Perguntou a algumas colegas, mas nenhuma sabia mais do que o nome e que era viúva e com dois filhos. Afinal ela era só a empregada de limpeza, porque, raio haveriam de saber mais do que isso?
Rita sentiu-se furiosa com aquelas pessoas, mas nada disse, porque olhando para si ela tinha-a tratado da mesma forma, ou quase. Tinha aceite a sua ajuda sem nada oferecer em troca, nem sequer a sua amizade, o seu cuidado.
Foi nesse momento que decidiu ensinar-lhe a usar um computador, custasse o que custasse.
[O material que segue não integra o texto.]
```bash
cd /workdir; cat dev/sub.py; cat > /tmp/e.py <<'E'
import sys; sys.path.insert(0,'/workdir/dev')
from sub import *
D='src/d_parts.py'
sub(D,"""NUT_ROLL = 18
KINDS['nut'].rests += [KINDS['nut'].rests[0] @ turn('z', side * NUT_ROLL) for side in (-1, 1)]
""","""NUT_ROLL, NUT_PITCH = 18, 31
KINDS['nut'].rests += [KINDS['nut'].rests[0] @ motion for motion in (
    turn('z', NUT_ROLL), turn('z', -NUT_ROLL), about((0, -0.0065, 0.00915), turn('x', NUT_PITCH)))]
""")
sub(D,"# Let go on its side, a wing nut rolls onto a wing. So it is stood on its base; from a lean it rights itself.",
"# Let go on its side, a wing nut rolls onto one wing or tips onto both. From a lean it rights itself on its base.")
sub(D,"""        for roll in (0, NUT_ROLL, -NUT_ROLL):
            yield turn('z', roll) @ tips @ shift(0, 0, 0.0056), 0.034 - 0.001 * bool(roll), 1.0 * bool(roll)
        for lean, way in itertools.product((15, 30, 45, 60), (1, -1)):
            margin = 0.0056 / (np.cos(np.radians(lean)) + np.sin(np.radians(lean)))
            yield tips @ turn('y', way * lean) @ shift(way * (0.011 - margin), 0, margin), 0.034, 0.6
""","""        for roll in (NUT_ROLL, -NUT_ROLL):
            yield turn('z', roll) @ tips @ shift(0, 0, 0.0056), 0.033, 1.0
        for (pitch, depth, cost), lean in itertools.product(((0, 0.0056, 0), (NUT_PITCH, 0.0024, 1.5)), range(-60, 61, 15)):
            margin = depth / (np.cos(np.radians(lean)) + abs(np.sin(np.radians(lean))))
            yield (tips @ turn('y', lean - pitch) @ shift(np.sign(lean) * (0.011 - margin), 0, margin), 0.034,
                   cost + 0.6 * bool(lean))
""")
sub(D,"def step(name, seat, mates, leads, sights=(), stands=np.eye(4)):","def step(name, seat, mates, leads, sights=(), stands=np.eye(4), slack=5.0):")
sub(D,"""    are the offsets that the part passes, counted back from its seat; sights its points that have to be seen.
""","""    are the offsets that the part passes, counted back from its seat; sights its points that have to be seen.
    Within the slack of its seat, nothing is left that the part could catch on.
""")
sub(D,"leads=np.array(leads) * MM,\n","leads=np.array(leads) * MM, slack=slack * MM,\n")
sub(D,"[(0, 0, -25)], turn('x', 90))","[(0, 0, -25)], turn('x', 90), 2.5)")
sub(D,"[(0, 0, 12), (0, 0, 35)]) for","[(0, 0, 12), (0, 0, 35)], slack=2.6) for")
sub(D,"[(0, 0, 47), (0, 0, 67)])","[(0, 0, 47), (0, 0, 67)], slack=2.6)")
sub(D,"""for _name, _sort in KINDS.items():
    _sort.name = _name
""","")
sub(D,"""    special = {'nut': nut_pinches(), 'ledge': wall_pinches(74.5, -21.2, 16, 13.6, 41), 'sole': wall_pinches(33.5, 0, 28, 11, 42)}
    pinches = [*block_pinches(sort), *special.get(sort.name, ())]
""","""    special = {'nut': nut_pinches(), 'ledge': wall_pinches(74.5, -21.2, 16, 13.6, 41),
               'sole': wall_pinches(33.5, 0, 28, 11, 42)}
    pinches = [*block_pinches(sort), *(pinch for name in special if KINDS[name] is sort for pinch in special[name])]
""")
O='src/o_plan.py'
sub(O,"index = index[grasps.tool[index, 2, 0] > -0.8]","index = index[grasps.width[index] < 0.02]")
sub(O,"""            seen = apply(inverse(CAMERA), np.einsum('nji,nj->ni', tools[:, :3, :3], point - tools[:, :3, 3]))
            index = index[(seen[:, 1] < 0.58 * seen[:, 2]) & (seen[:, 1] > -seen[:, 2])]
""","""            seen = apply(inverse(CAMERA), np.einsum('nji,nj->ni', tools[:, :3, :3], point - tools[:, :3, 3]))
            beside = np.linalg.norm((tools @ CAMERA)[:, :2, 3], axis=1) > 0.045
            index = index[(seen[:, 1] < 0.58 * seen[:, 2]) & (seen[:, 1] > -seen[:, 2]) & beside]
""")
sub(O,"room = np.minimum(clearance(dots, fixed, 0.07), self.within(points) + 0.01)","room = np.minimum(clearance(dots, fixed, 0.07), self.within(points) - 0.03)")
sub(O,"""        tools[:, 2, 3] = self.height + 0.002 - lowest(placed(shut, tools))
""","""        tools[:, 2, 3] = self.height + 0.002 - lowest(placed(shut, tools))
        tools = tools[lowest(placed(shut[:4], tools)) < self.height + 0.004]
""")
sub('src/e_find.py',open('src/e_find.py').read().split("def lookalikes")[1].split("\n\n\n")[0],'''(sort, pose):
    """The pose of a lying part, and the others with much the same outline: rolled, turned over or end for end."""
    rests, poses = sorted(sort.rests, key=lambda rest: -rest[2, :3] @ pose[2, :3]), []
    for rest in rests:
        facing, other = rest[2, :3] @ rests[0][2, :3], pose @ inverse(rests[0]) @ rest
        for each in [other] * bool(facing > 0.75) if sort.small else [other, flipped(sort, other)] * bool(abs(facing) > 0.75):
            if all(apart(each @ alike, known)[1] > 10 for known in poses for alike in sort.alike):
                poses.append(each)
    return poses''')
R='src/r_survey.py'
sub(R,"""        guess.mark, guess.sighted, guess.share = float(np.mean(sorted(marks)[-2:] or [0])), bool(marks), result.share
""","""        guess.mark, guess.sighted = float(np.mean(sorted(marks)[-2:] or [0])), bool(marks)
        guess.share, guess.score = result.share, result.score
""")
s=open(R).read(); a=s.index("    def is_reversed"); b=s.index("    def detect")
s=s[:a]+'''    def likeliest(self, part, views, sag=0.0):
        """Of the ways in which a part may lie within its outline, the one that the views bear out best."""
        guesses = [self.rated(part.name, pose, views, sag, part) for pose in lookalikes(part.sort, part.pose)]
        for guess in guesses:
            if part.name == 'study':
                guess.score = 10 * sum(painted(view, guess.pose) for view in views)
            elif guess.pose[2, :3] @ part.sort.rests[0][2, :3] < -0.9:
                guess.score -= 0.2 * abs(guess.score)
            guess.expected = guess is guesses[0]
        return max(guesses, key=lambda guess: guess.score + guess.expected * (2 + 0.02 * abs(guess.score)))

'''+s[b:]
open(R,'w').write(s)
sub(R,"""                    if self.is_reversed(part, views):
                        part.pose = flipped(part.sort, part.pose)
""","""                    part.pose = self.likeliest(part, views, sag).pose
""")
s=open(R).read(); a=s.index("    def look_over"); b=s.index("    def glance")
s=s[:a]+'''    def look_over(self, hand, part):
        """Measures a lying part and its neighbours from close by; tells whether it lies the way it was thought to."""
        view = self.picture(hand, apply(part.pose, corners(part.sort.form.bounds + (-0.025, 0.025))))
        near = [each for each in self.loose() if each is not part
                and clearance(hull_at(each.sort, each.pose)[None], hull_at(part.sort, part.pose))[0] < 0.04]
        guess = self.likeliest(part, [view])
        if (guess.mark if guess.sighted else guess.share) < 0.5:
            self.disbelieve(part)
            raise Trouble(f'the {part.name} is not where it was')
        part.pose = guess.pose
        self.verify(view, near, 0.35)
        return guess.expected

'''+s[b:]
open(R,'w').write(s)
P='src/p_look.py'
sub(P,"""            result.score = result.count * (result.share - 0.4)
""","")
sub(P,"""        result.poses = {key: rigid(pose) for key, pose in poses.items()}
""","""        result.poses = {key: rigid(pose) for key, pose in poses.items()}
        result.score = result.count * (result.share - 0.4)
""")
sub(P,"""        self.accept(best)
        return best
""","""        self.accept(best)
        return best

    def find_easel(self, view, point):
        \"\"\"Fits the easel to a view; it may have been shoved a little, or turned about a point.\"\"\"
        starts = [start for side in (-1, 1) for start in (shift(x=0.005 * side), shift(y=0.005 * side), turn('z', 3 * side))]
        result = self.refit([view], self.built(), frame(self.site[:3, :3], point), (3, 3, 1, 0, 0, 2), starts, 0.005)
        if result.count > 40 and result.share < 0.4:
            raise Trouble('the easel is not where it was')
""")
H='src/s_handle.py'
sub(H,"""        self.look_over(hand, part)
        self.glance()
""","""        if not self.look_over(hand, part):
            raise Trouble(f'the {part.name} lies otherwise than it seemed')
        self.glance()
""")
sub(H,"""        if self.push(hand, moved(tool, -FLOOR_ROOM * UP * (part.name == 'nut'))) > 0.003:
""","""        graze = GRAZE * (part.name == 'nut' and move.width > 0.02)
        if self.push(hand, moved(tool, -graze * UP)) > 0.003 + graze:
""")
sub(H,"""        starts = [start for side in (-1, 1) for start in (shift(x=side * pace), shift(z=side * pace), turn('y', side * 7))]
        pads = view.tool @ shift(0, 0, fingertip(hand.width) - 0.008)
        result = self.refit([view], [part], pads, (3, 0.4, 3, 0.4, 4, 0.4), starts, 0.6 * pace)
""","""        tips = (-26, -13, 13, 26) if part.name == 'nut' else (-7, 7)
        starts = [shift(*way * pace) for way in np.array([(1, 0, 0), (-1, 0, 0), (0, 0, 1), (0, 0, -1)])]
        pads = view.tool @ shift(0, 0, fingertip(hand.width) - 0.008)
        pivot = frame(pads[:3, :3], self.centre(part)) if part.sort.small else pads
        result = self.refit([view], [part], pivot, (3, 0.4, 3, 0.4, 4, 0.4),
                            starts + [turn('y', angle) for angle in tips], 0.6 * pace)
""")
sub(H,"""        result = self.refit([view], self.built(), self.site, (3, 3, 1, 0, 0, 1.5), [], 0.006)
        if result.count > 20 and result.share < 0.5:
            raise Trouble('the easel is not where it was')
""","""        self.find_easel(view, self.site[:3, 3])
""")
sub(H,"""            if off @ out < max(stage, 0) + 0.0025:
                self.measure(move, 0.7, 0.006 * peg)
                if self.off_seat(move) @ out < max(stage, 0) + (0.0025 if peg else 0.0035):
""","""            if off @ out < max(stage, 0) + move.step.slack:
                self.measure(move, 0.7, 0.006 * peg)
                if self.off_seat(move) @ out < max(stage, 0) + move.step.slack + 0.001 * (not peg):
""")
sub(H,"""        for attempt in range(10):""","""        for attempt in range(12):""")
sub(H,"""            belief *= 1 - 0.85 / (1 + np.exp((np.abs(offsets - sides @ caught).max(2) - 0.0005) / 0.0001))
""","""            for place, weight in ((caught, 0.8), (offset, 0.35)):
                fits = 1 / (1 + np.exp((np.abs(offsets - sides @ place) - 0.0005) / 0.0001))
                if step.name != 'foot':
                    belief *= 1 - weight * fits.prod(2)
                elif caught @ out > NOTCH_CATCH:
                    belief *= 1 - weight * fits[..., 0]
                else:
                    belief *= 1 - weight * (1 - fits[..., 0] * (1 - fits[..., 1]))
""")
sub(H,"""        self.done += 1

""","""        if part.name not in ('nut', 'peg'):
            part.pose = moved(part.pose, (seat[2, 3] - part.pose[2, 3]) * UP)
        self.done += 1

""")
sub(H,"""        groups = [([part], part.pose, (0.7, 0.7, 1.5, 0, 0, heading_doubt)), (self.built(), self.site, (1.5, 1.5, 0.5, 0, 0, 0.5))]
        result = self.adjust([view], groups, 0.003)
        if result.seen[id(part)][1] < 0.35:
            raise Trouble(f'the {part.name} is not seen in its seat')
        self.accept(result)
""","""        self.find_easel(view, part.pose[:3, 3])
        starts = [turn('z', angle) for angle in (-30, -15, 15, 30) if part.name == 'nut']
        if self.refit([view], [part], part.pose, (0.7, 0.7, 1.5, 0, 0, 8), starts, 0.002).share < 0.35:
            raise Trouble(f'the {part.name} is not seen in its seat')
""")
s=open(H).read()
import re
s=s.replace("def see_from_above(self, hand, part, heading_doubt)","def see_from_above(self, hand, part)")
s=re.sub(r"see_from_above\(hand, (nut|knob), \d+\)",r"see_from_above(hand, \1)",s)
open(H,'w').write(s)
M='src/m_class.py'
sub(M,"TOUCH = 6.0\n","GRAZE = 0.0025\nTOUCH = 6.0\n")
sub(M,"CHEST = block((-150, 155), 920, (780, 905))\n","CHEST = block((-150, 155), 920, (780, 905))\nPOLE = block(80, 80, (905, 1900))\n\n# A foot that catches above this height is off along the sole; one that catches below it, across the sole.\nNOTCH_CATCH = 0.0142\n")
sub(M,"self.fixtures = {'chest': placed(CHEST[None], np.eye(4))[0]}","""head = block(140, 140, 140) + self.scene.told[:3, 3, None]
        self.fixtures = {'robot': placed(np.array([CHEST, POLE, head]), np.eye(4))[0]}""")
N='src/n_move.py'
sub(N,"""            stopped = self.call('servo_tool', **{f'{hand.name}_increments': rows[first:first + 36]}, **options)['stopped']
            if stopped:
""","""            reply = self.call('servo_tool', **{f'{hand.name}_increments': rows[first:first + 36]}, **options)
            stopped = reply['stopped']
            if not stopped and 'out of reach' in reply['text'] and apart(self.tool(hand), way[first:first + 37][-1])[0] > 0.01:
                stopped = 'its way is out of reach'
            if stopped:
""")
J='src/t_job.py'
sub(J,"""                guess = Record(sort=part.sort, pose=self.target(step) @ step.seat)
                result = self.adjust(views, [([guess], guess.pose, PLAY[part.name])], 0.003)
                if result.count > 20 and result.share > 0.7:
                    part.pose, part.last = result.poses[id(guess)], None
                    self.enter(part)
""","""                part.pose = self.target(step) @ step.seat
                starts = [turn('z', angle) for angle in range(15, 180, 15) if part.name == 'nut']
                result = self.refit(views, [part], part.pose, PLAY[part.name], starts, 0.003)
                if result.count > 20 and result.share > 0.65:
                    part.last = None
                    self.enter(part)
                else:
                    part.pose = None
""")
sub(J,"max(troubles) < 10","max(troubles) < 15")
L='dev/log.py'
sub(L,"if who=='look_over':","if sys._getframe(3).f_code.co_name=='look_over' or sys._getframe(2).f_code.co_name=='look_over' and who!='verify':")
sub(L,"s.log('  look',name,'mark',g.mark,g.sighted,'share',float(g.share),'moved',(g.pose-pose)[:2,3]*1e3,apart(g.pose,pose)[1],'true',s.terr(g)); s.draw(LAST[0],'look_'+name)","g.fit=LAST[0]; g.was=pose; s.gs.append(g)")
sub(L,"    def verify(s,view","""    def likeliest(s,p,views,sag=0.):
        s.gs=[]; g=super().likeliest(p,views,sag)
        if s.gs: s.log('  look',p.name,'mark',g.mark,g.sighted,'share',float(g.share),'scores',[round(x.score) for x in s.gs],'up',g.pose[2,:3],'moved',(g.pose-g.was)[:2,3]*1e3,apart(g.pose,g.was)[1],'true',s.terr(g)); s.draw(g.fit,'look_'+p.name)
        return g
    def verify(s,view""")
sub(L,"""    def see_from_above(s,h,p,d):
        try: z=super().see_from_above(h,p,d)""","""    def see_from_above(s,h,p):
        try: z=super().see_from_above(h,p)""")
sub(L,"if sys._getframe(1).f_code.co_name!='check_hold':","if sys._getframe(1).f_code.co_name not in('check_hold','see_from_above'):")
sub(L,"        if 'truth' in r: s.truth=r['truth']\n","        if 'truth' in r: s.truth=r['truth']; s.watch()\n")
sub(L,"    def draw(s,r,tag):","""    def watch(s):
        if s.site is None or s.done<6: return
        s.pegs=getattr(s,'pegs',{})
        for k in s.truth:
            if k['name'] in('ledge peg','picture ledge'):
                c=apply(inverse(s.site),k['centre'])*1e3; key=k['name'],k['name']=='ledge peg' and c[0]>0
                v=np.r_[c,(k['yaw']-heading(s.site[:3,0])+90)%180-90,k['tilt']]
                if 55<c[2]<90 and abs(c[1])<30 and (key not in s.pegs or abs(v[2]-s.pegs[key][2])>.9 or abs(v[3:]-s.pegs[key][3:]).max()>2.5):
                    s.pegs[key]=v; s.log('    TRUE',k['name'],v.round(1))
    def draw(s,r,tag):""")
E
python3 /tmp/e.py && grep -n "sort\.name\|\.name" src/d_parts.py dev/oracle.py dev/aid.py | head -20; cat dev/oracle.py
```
Já tinha falado nisso ao João e já o tinha convencido a deixá-las usar a sua casa, agora só faltava convencer a Maria a lá ir.
 Iria também ajudá-la a arranjar outro emprego, um emprego melhor. Ela merecia mais do que isto, mas primeiro tinha de aprender a trabalhar com computadores, e isso estava decidido, nem que para tal tivesse que….
Foi interrompida pelas gargalhadas de Odete que muito alto dizia à Joana que a partir daquele dia já só faltava uma. A outra já tinha “ido com os porcos”.
Rita primeiro não percebeu. Levantou os olhos do ecrã e ficou a olhar para as duas. Viu em Odete um sorriso de vitória e na outra um ar comprometido. De repente, “fez-se luz” na sua cabeça.
Levantou-se, vermelha de fúria, e esquecendo toda a prudência, avançou para Odete perguntando--lhe num tom de voz duro:
- Quem é que foi com os porcos?
Odete voltou-se altiva, e com um sorriso sarcástico respondeu-lhe ironicamente:
- Ai a menina não sabe? A sua amiguinha, a sua mãezinha, foi despedida hoje.
- Como? – Rita não queria acreditar.
- Como? Com uma ordem de despedimento. Apanhei-a a mexer no meu computador.
Zás!
O som de um estalo ecoou na sala que tinha ficado estática para assistir à conversa entre elas.